THE AUSTRALIAN COMPOSER and entertainer Tim Minchin sits outside a rehearsal room in London. It is a pleasant day in April. Tooled up on tea and creative adrenaline, talking quickly and well, the 47-year-old is comparing the experience of working on two big stage musicals. In 2010, there was Matilda, the planet-devouring omni-smash, which flourished in the West End, on Broadway and on family car journeys, transforming Minchin from an anarchic musical comedian who could fill a good-sized room at the Edinburgh festival into a feted and wealthy man. "I mean, Matilda, fuck," is all the loquacious Minchin can say about that show's successes for now. More interesting to him, because more troubled, was the follow-up, Groundhog Day, a 2016 musical adapted from the popular 90s movie of the same name.
"When you make something so detailed, over so many thousands of hours, something you think is broadly appealing, about how we're to be as people - and it doesn't fly? That's incredibly painful," Minchin says.
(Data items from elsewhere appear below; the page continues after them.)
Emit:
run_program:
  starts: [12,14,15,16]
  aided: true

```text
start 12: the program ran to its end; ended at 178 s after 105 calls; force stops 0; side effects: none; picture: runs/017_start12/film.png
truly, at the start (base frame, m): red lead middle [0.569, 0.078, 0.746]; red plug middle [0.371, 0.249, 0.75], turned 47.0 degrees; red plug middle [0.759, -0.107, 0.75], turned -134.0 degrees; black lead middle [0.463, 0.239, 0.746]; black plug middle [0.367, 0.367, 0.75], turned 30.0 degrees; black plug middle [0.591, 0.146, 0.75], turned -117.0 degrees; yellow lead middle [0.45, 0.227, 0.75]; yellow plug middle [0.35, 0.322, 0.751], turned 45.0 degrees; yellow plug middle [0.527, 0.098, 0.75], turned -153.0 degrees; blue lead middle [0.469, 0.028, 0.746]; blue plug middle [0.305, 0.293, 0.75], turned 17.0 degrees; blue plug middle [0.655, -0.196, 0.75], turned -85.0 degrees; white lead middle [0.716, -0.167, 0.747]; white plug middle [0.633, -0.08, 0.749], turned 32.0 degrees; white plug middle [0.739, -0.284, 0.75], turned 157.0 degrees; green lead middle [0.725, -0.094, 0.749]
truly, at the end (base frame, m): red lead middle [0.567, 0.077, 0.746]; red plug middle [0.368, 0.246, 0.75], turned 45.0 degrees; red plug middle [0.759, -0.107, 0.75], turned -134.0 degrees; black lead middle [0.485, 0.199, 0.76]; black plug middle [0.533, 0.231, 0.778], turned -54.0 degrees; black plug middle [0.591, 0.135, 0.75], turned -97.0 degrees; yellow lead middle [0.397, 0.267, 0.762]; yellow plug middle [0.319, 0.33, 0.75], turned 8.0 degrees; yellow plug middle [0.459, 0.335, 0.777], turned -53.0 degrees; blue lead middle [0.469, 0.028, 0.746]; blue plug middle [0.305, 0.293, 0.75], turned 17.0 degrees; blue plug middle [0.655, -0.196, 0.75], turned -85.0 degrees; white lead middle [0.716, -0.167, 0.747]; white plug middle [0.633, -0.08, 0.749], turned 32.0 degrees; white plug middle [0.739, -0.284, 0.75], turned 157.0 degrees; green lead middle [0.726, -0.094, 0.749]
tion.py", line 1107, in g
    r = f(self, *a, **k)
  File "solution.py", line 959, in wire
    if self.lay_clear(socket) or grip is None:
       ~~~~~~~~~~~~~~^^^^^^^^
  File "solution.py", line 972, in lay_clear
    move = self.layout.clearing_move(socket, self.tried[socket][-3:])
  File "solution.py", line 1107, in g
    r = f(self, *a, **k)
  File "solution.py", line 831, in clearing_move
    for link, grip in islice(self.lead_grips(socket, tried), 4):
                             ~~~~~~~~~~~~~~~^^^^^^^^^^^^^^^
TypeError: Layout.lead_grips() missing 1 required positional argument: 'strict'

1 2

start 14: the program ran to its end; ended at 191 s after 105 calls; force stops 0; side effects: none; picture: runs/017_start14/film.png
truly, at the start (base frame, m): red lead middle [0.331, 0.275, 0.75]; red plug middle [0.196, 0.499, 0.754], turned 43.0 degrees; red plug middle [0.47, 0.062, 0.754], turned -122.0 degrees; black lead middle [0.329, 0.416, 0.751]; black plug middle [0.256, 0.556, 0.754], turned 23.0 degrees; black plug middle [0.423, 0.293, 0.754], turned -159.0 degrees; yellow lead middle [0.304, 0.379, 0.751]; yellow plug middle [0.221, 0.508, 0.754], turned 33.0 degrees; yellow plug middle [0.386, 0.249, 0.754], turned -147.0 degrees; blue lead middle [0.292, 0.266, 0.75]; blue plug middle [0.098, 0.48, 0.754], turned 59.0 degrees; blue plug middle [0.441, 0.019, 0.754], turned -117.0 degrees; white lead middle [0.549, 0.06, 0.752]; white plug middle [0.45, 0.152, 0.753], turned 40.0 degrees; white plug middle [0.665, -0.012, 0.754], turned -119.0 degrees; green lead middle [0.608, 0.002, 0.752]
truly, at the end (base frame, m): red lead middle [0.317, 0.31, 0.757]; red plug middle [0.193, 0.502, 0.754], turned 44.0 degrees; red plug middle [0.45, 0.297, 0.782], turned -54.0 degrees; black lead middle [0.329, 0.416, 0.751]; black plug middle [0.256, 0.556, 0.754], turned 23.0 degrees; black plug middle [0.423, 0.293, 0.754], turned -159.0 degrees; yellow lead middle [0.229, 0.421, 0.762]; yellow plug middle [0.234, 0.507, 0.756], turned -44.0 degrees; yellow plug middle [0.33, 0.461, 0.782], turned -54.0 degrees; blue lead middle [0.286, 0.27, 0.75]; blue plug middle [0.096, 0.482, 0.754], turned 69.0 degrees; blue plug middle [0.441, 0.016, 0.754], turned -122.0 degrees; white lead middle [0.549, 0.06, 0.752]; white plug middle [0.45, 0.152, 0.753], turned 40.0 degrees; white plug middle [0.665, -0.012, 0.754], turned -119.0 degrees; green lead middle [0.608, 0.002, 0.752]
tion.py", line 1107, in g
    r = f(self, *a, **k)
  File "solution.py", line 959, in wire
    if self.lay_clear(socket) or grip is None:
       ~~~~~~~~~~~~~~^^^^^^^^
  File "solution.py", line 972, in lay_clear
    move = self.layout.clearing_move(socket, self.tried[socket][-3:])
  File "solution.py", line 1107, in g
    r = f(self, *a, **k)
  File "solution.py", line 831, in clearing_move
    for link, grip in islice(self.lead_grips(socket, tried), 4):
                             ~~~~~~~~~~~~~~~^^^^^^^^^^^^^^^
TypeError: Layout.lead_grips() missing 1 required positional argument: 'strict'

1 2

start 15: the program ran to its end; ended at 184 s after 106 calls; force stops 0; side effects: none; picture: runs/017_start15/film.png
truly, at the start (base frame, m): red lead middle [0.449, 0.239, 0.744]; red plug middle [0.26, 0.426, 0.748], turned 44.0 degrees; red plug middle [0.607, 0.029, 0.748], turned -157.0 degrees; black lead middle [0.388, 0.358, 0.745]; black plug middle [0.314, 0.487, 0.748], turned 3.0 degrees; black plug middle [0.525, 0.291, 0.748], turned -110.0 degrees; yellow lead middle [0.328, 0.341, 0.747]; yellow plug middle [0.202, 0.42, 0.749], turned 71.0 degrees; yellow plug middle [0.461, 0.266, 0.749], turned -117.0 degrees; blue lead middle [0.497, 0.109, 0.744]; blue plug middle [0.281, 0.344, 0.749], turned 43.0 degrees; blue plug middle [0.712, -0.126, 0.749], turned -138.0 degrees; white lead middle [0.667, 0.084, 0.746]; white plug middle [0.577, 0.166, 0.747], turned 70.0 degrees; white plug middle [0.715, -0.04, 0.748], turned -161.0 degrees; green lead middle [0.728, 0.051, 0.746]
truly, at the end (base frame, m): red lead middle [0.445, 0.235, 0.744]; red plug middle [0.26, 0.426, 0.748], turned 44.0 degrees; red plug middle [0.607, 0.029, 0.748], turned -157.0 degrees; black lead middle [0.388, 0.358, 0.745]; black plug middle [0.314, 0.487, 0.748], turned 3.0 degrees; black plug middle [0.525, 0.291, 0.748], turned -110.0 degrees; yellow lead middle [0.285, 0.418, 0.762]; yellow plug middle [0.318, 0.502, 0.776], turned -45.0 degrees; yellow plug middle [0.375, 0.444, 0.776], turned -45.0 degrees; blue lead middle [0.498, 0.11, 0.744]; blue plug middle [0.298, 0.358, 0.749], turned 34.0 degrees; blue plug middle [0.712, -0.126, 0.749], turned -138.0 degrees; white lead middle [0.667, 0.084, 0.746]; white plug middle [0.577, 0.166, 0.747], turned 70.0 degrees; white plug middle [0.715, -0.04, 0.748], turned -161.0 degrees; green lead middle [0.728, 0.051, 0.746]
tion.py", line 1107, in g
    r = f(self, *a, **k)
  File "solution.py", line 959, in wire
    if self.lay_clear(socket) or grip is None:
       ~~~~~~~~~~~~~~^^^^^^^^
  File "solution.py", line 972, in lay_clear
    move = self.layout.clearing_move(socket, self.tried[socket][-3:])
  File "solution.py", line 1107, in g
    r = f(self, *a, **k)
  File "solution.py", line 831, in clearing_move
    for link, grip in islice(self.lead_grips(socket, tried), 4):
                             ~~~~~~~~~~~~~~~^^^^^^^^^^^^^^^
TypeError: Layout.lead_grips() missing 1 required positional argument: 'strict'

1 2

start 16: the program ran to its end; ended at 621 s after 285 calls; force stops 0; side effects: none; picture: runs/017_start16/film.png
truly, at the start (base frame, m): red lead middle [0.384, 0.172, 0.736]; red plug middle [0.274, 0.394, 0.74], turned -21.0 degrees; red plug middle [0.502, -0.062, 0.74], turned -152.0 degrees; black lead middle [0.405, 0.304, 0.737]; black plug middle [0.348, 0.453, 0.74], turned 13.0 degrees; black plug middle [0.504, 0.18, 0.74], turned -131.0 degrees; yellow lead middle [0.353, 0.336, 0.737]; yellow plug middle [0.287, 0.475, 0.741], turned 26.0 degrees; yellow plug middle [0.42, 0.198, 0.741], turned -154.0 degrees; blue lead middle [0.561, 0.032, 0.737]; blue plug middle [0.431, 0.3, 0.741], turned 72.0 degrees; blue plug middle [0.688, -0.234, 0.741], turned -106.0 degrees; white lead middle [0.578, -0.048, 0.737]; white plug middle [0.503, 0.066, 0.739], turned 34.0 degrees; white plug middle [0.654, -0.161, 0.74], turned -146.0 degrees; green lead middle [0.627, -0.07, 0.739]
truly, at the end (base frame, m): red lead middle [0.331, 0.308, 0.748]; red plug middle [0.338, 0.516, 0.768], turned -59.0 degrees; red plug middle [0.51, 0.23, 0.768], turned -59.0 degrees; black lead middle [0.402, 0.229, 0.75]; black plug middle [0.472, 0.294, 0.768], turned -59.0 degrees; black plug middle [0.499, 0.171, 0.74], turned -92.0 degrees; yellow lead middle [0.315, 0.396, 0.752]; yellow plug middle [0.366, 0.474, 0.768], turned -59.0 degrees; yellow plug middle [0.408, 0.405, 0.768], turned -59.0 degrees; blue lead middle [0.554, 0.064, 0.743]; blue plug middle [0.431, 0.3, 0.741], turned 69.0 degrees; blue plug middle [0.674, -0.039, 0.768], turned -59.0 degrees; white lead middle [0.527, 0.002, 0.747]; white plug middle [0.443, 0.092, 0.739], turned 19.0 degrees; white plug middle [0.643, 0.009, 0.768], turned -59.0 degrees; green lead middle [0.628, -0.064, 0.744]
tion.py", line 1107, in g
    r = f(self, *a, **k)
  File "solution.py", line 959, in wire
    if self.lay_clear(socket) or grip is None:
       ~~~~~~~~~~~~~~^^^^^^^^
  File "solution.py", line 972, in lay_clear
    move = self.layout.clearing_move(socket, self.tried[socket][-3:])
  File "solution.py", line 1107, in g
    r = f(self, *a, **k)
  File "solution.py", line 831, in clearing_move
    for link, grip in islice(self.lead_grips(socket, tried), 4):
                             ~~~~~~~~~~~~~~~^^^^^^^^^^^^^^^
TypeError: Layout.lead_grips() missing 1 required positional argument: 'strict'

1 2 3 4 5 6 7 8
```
Dressed today in muted colours, his untidy reddish hair tied back under a baseball cap, he lists the little catastrophes that hobbled Groundhog Day seven years ago: investors pulling out; the choreographer falling ill; a feeling of being rushed to New York after a strong London opening, before the show was quite ready. Groundhog Day closed on Broadway in autumn 2017, after 200-odd performances, and has more or less sat in a drawer since. "It's not a meritocracy," Minchin shrugs. "Mamma Mia's one of the highest-selling musicals ever... Broadway is not a measure of what is good, or not to me. If you want to go there to make your moolah, then you can't be surprised if you have a rough ride."